A beta PackMan than before!
Alan Buckley has released a new beta version of his package manager, PackMan. The software is designed to work with packages distributed using the RISC OS Packaging Project, and is an alternative to the project’s own software, RiscPkg.
New in version 0.8.4 of PackMan are the following features:
- A configurable reminder message to prompt the user “to update the lists” has been added.
- The position of the main window can now be saved (so that it subsequently opens in the same place).
- The Main Window filter is now split into ‘status’ and ‘section’.
- The documentation has been fixed – it was not correctly referring to the components added in the last release.
In addition to these, there have also been an assortment of minor bug fixes and UI improvements.
The software can be downloaded from Alan’s website for first time users, but if you already have PackMan installed, you can use it to upgrade to the latest version – as can RiscPkg, if you have that.
The RISC OS Packaging Project was conceived by Graham Shaw over ten years ago, and aims to make it easy for users to find and install new software; the software is packaged in a consistent way, predefined way, and added to a repository recognised by the package manager software – so if the user is running the package manager, it can show them a list of available packages, from which they can choose items to be downloaded and automatically installed.
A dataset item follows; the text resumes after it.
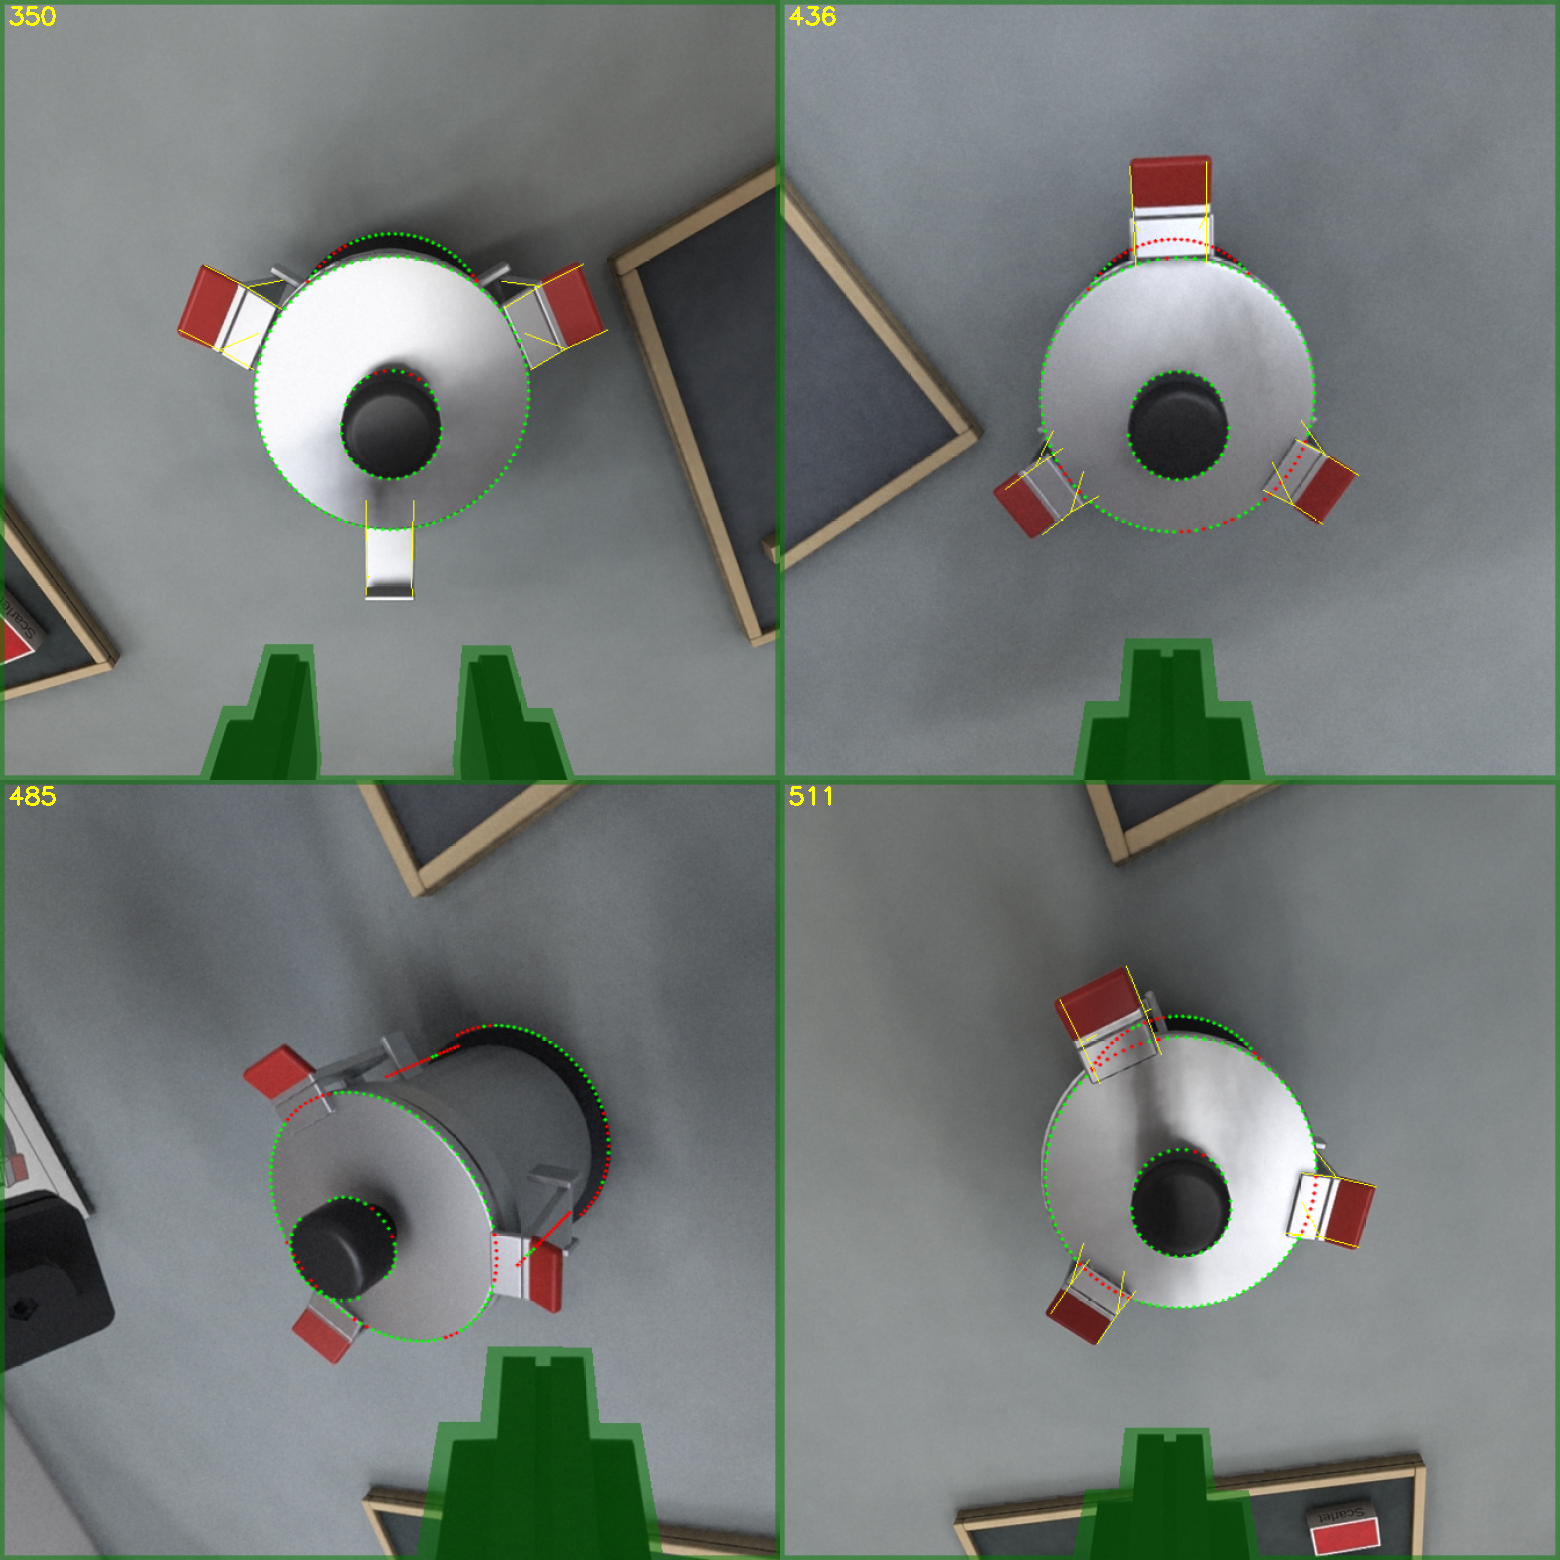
Graham’s inspiration came from other platforms – most notably GNU/Linux systems, on which package management was already a well established system – although RiscPkg wasn’t a direct port of something from the Linux world, which really wouldn’t have worked at all well for RISC OS. However, over the years RiscPkg (and idea of the packaging project itself) has received much criticism, sometimes being accused of trying to shoehorn Linux paradigms into RISC OS. With PackMan, Alan is trying to develop something to use the RISC OS Packaging Project format and repositories, but which is more user friendly and suited to the RISC OS way of doing things.